It’s dark, because the office is one of the only rooms in the mansion with no windows. Therefore it’s the most secure if it were to fall under attack.
But it’s not filled with cigar smoke or that clove spice I sometimes smell in my nightmares. I suppose there are some habits Giovanni chose not to pick up.
“Lupo,” I whisper.
I need to get ahold of him before that guy comes in, before Romero catches up to us. Hopefully we’ll both be escorted back to the room without anyone getting hurt. And without involving Giovanni.
I raise my voice to a hushed demand. “Lupo, come here right now. Please.”
The door swings open behind me, sunlight bouncing off the glossy wood and spilling onto the rug in the office. Romero looks rumpled from the short run and pissed off. So much for getting on his good side.

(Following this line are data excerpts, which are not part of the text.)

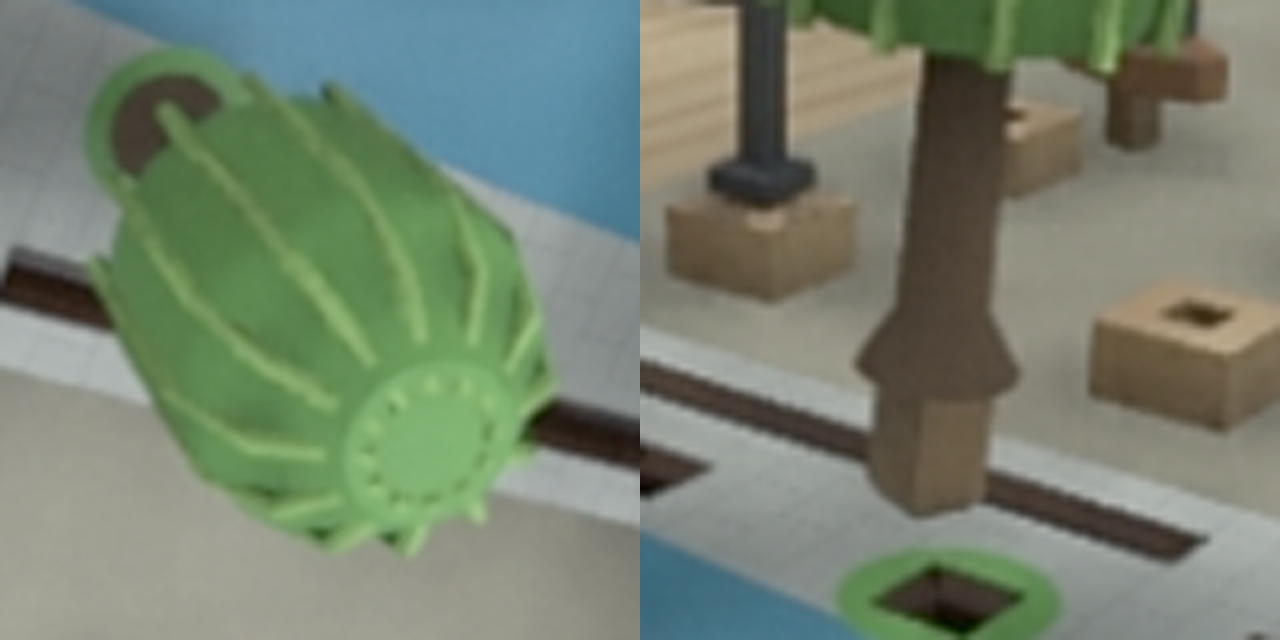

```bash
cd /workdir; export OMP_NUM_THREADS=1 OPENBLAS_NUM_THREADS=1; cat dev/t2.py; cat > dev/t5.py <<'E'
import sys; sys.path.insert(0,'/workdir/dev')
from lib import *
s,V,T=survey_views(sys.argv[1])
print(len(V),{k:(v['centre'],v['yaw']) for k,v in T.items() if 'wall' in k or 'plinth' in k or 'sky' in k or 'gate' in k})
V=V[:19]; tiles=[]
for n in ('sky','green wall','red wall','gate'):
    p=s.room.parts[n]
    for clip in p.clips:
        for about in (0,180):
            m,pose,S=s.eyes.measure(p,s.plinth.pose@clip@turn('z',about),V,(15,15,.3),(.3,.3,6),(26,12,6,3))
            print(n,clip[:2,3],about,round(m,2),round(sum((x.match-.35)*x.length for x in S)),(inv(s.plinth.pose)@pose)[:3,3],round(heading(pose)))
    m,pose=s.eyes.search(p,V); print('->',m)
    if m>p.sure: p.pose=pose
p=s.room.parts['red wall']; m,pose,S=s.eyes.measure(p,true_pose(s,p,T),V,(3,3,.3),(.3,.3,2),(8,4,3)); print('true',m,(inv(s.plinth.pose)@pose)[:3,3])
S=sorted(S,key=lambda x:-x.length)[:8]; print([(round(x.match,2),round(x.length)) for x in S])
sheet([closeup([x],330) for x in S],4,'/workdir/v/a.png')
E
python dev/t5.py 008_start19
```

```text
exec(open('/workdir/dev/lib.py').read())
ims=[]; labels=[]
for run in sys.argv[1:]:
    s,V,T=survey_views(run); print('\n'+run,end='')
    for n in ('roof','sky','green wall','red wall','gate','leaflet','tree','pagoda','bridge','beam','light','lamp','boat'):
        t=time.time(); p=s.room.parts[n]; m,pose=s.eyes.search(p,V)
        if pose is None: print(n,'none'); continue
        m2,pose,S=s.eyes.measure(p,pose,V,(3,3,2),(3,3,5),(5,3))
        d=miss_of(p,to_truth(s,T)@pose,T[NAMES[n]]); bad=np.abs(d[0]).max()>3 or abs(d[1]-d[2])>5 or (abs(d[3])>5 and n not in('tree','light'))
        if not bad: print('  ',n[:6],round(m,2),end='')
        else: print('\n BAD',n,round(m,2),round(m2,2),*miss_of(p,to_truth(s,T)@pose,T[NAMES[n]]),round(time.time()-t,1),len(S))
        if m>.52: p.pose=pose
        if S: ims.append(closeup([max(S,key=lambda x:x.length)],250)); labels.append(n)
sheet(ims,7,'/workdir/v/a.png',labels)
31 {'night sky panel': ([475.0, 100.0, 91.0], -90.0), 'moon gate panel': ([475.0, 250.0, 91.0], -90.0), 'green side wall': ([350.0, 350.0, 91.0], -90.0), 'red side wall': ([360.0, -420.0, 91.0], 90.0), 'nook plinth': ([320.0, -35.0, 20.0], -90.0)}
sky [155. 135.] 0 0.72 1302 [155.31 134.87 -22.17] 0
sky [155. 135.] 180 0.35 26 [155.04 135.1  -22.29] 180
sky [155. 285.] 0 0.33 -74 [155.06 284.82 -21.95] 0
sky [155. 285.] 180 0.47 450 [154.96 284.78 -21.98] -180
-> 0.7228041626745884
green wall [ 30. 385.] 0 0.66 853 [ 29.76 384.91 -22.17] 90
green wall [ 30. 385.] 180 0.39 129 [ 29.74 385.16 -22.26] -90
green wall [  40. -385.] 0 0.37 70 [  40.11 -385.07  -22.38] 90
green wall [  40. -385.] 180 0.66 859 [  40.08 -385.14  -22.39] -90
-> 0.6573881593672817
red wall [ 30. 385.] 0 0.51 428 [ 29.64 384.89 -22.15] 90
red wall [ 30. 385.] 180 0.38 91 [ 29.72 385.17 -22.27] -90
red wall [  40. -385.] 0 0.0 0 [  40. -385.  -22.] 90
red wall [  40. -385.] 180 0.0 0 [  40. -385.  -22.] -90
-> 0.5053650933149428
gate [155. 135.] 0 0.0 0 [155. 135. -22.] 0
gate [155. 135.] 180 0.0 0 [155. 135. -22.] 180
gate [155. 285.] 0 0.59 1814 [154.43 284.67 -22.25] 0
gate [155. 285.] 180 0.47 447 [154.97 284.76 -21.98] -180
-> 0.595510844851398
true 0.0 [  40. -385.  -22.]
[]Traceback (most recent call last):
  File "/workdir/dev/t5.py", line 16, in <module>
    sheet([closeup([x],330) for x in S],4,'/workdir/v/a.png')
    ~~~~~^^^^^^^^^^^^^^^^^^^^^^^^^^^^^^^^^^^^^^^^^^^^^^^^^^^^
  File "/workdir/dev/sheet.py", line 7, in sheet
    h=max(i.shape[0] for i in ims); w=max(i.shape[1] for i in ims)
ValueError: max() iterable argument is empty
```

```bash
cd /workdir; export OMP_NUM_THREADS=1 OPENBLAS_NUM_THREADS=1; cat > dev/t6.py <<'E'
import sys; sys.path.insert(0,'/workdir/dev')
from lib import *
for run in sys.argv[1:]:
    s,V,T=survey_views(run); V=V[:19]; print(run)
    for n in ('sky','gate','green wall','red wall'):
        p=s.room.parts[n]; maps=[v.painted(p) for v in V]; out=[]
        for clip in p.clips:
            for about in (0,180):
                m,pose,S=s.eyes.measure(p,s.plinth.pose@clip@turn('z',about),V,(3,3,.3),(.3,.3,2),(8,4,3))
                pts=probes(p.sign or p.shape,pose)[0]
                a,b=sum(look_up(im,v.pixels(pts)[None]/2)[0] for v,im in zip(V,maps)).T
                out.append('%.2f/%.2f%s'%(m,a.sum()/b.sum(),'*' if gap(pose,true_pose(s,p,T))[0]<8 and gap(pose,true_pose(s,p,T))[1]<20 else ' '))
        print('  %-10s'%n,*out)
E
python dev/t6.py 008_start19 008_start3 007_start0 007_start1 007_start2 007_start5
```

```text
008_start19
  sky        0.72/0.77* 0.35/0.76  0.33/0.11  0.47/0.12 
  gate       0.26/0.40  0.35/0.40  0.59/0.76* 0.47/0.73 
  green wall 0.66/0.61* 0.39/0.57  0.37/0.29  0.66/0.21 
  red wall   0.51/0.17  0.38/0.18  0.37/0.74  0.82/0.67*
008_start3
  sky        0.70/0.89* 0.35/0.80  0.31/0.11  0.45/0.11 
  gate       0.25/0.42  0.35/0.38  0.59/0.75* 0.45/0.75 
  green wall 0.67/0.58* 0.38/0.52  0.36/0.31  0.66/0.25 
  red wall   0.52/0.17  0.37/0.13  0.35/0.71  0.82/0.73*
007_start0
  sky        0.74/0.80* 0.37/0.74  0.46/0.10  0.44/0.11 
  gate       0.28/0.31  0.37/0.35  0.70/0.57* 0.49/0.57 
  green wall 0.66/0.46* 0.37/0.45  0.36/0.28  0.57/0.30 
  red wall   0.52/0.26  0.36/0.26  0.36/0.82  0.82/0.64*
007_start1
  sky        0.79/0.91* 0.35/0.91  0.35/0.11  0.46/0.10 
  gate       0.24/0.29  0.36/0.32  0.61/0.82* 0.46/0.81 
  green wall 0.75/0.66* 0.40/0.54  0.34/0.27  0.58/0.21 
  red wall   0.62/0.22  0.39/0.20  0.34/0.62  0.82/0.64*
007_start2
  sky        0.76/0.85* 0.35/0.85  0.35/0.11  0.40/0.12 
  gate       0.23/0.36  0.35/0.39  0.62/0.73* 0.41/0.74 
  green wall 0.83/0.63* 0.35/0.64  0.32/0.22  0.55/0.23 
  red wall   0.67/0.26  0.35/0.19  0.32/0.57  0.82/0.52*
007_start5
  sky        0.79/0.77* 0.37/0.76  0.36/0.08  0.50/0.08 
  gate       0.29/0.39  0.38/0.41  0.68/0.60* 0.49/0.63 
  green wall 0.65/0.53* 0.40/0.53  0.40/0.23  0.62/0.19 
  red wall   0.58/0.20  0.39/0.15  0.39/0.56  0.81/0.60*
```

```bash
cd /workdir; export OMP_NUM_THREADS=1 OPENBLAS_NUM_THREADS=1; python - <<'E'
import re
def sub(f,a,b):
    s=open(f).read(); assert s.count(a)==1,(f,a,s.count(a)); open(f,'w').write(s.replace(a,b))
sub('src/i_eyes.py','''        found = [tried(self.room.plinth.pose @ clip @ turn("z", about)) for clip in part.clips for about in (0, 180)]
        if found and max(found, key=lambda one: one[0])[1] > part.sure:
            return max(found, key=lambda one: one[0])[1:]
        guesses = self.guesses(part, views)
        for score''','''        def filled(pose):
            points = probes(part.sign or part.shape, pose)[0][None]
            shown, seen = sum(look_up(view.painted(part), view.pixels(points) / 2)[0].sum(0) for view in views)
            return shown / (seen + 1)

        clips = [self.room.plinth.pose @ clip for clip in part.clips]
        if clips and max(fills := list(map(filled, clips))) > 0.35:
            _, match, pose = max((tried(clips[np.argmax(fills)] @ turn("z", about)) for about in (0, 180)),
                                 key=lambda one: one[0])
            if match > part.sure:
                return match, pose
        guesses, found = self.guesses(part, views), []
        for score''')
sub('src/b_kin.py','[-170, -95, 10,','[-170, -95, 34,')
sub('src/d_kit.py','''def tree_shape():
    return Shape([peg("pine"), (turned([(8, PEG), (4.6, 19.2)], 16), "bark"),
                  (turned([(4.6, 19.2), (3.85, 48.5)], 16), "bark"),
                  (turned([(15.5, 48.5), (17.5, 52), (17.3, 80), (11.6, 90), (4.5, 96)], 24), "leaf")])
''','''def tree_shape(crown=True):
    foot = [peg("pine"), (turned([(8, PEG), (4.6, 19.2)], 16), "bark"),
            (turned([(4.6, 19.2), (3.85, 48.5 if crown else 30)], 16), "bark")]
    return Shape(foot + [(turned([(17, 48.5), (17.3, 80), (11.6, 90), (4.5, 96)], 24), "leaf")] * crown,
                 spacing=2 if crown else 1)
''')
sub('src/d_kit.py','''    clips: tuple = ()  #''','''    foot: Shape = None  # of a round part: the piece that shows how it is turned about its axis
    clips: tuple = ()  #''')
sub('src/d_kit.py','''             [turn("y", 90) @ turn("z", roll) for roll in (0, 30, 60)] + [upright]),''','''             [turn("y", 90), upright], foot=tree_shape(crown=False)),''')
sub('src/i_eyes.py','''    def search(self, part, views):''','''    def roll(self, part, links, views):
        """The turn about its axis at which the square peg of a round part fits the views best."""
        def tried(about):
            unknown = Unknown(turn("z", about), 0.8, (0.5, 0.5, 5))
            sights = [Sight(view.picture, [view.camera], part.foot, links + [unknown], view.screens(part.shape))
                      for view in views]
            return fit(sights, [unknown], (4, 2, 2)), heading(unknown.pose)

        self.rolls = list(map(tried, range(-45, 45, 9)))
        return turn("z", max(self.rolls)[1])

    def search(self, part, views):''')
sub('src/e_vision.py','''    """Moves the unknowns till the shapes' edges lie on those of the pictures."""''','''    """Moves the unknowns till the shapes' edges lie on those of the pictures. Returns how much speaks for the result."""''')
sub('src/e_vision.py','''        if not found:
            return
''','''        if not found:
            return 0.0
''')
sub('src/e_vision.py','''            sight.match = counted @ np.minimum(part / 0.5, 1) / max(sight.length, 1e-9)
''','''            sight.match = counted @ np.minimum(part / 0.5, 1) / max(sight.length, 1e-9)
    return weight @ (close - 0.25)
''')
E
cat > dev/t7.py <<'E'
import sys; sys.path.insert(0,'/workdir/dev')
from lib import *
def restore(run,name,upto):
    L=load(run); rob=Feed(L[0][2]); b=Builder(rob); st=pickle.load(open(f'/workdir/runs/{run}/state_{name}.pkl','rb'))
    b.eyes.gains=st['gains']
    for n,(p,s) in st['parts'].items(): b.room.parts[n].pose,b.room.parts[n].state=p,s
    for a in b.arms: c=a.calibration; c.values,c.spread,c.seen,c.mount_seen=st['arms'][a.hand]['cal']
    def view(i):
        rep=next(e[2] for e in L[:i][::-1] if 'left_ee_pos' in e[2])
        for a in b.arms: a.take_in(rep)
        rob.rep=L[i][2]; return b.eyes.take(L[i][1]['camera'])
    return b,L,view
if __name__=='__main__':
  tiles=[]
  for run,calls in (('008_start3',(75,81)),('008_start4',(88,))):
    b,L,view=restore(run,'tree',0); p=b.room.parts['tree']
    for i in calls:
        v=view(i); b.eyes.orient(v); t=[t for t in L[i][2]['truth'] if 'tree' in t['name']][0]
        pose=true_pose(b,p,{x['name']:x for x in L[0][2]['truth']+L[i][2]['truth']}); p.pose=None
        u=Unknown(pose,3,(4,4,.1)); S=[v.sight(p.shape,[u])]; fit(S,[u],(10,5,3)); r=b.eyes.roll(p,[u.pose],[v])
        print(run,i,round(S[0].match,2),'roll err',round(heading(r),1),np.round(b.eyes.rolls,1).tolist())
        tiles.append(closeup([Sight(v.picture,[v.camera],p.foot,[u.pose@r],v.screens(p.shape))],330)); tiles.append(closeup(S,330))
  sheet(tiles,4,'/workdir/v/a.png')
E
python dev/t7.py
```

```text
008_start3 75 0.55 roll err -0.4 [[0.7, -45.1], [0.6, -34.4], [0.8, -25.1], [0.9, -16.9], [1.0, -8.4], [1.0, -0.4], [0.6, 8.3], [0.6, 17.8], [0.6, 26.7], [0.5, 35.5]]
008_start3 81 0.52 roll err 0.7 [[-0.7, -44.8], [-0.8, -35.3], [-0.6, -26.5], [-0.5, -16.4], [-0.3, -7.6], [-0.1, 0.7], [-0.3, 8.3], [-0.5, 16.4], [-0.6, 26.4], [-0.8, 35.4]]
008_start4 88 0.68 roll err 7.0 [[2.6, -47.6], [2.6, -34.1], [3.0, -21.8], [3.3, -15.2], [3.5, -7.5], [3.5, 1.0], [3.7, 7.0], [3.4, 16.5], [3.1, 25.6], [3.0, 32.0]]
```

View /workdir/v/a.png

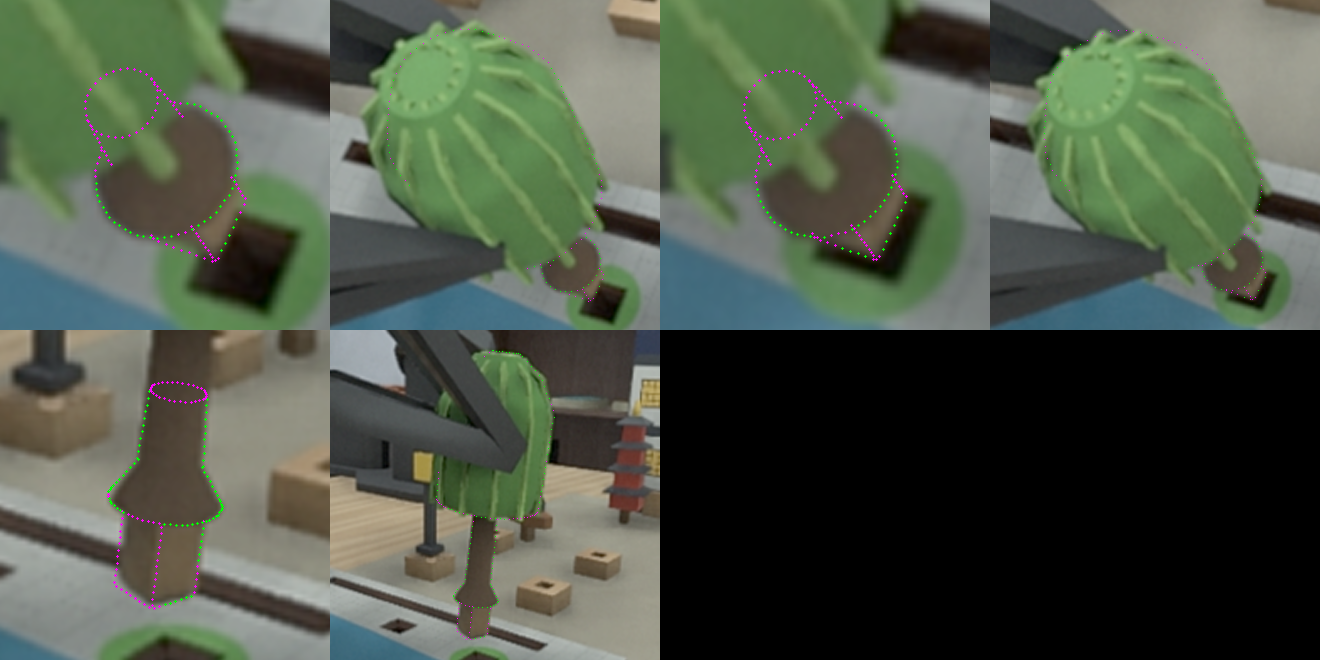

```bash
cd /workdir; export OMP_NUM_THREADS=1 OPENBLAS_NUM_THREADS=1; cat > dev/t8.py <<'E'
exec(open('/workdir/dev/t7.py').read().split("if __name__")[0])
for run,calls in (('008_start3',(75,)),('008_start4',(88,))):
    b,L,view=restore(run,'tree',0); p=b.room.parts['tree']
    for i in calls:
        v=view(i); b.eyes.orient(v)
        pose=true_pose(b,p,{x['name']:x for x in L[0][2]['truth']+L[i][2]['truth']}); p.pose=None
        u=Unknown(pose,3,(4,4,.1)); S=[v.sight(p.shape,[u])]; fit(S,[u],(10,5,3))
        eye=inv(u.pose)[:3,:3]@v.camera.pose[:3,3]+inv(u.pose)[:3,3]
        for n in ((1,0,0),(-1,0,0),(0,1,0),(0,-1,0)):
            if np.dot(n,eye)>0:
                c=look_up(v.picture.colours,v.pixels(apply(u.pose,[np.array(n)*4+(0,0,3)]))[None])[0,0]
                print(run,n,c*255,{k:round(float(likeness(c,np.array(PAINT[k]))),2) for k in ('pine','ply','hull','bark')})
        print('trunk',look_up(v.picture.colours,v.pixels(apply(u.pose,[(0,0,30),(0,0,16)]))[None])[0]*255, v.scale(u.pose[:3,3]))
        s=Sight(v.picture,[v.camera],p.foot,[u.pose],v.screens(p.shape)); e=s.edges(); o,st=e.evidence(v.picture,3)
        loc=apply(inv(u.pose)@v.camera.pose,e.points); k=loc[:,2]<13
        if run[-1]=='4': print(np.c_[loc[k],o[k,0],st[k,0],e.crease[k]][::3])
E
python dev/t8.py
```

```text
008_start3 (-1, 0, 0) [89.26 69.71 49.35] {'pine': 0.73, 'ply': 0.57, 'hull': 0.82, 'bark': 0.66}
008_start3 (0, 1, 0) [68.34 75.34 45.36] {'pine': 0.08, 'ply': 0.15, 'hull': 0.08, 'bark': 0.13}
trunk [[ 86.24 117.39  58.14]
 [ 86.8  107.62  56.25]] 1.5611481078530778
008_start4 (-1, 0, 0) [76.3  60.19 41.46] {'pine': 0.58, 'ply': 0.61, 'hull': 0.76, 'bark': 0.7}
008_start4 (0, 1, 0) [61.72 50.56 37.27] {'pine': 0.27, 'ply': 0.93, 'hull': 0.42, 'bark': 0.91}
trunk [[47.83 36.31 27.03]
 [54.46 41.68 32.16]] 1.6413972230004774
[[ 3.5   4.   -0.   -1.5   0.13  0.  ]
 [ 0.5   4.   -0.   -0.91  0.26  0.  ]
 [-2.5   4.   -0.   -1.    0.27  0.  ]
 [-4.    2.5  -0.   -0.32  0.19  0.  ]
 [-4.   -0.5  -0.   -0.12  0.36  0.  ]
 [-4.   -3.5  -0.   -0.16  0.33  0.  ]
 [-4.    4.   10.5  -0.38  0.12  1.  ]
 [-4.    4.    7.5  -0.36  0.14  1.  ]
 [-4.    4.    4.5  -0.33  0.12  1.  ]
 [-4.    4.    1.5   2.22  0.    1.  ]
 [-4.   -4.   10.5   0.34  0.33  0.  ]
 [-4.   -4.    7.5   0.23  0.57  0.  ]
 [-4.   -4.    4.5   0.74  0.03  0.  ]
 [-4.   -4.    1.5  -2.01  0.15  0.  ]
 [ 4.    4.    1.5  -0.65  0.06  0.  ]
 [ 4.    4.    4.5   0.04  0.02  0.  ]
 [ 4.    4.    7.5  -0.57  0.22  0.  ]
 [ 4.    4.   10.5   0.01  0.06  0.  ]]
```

“I’ll find him,” I say, praying he lets me handle this. Lupo has already been grumpy dealing with the walks. He’ll be even more defensive after getting cornered in here.
Romero reaches for me. “I’m putting you back in the room. Then I’ll deal with the mutt.”
Shit, this is what I was afraid of. I back up. “Wait. No.”
His eyes flash. “I have authorization to keep you in that room with force. Don’t make me use it.”
I shiver because I don’t want to imagine Giovanni giving that order. But it’s not like the locked door or the armed guard outside are particularly subtle. I’m his prisoner.
“Please,” I whisper. “I’ll get Lupo. We won’t cause trouble. Don’t tell Giovanni what happened.”
A drop of orange-yellow pierces the darkness. Giovanni is sitting in an armchair, large body reclined, one ankle slung over his leg, a lighter in his hand. The flame dances from the silver cylinder, casting eerie shadows on his face. “What shouldn’t he tell me about?”
My pulse pounds in my ears. “God, you could give a girl a heart attack.”
“I’m sorry,” Romero says, his voice clipped. “The dog got out.”
“And the girl?” Giovanni says, his voice low and liquid.
I plant a hand on my hip. “The girl is grown up. And she got out too.”
A smile in the dark, the flash of white teeth. The Cheshire cat’s smile. “Careless,” he says.
Romero swears under his breath. “It won’t happen again.”
“Leave.”
“But—”
“Now.”
Romero’s embarrassment and anger bubbles in the air behind me, and I know I’ll have to deal with him later. For now I have to deal with the man in front of me. As my eyes adjust to the dark, I see a small and trembling figure in the corner, behind an antique globe. Footsteps recede as Romero follows orders.
“I’ll just get Lupo and go.” Whatever courage I felt when I corrected Giovanni left with Romero. Now I’m alone in a room—in the room—and all I want is to leave.
“Wait.” The word is soft but clearly a command.
I wait.
He stands, still holding the lighter up. One step closer. Without thinking it through, I take a step back. We move that way, one forward, one back, until the wall stops me. This was a bad idea. Everything about this is bad, from the fact that I just moved into the shadows to the way he’s looking at me. Hungry. Starving, like he needs to devour me just to survive.
“Giovanni,” I whisper. “Let me get Lupo. We’ll leave you alone.”
His dark gaze flicks down to where my camisole doesn’t cover enough of my breasts, the orange-yellow light warming my curves. “Careless,” he says again. “What had Romero so distracted?”
The way he says it, he knows. He may not know that I was teasing Romero deliberately, trying to soften him up so he’d help me. But he knows exactly what Romero was looking at when Lupo escaped.
They’re a distraction, but I need a different kind of distraction right now. “What did Romero do wrong that you assigned him to dog walking?”
“It’s more what he didn’t do.”
I can’t forget how quickly Romero spoke out against Giovanni. It’s something I might be able to use to my advantage, but it’s also dangerous for Giovanni. I suspect he knows that. It’s a little hard for Romero to plan a coup if he never leaves the mansion. “Friends close and enemies closer, is that it?”
He makes an approving sound. “You understand the life.”
Anger flashes inside me. “I understand it, but I don’t want it. You have no right to force it on me.”
“That’s just it, bella. Force gives me the right to do anything I want.”
Fear quickens my heartbeat—fear and something else. Something like anticipation. It must be muscle memory, except the muscle in question is my heart. It remembers that it loves him, even if it shouldn’t. That’s the only explanation for how I can still want a man who holds me against my will.
A flick of his thumb and the lighter shuts off, plunging us into darkness. The door is still open, drawing a prism of saturated light, but backed into the wall, it’s completely black.
“It gives me the right to keep you here,” he says, his breath soft against my forehead. Then his hands are closing around my wrists, lifting them above my head.